JULY 2006: "Just when you thought it was safe...!?!?"    [...continued]

  Our next stop on the Casa Ingaso sleigh ride is a "walkabout."

Yup, that's me in my Wellingtons, well, a Panamania version that actually fit and were given to me by Bob and Dee Braden—during the rainy season, boots are most advantageous, at least if you don't want mud between your toes. "Yah-uuck!"

At any rate, at first we started walking the property to check for rain damage—we need to control erosion as much as possible, plus we want to see how our erosion controls already in place are performing. Then, as the animals all took such great pleasure in following us on our inspection tours, we took to calling our little forays walkabouts. And there is no surer way to find out where everyone is than to start one, then wait for the others to catch up. (Click me to begin...)

Kinda hand-in-hand with walkabouts, weather is the next theme, as in what can happen during the course of one day.
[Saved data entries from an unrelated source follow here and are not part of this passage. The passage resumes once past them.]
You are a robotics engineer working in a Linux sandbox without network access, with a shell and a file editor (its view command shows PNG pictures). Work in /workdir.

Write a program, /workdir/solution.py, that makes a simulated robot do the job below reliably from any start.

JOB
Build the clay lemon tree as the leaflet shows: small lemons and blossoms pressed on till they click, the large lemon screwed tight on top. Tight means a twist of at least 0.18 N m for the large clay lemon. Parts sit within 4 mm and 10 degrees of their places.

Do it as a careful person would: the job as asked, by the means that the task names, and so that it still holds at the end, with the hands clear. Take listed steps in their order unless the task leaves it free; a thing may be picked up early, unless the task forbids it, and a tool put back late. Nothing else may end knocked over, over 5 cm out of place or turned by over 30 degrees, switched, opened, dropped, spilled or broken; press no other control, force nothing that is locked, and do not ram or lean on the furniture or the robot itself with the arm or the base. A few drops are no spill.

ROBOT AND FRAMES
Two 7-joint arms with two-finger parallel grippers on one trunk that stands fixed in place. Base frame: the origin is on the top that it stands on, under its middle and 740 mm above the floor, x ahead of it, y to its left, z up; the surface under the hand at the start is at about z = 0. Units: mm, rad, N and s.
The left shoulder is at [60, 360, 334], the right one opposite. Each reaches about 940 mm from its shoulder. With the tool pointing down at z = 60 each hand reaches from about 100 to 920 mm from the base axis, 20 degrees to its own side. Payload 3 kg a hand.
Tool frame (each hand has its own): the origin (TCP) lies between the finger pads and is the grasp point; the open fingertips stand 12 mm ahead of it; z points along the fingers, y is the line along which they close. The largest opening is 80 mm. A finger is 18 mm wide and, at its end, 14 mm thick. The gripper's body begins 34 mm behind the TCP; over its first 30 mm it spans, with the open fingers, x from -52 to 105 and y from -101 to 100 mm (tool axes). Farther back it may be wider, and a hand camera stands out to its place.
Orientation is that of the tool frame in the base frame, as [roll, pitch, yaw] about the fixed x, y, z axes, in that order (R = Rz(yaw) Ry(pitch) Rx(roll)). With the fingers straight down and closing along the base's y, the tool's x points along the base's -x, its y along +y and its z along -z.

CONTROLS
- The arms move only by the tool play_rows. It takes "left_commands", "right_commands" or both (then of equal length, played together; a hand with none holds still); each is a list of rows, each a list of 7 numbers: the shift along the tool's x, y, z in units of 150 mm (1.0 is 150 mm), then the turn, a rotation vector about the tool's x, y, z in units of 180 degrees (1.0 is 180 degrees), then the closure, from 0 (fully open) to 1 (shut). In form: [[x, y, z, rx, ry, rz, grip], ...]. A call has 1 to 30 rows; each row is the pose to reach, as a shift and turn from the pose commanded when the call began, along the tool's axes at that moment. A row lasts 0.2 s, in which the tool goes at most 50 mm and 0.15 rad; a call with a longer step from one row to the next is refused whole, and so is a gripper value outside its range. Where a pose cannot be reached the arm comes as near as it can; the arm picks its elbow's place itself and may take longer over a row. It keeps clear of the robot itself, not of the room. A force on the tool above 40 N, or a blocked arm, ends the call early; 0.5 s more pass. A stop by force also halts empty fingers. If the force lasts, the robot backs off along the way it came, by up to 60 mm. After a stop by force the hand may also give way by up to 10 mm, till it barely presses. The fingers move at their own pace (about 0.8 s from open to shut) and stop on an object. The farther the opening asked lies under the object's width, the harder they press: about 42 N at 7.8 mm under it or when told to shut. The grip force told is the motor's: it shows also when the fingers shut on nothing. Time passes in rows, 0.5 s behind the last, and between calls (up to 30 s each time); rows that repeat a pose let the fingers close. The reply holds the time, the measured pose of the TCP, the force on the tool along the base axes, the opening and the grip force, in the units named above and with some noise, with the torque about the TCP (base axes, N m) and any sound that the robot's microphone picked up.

We definitely enjoy the rainy season more than the dry, and part of that enjoyment is its changeability. There is nothing boring about Panamanian rainy seasons: if you don't like the weather, wait ten minutes. I can't tell you how many times we've sat on the terrace and just watched the weather. In California, that would require the use of serious mind-altering substances, it would be so boring. But here, the weather is its own mind-altering substance; need I remind you of the lightning strike on picacho!

What I love about all this is the temperature remains between 70°F and 83°F, or so—it's gone higher on rare occasions, but never over 88°F at Ingaso, plus the lower 70s are the exclusive purview of the night, when the sleeping is all right. And that's why I'm here.

Okay, for our last batch of photos, I give you garden-lovers yard pictures! And not just more boring pictures of the same old views (like the overworked image on the left), but boring pictures of plants and blooms and trees, oh my! Nonetheless, the problem is, and TC will back me up on this, the property is so big it seems like all the planting in the world gets lost on it.

Still, green is ascendant, and to look out over the lot and see more green than red soil is a pure, unadulterated pleasure. (Part of the reason the allee bothers me is the return of ugly construction processes and red soil.) At any rate, I do love TC's gardening efforts!

And that concludes our little interlude for now. No doubt I'll be back to haunt your inbox some day in the not too distant future...

"Ciao, amigos and amigas!"

(Strange as it seems, "ciao" is ubiquitously used in Panama. Go figure.)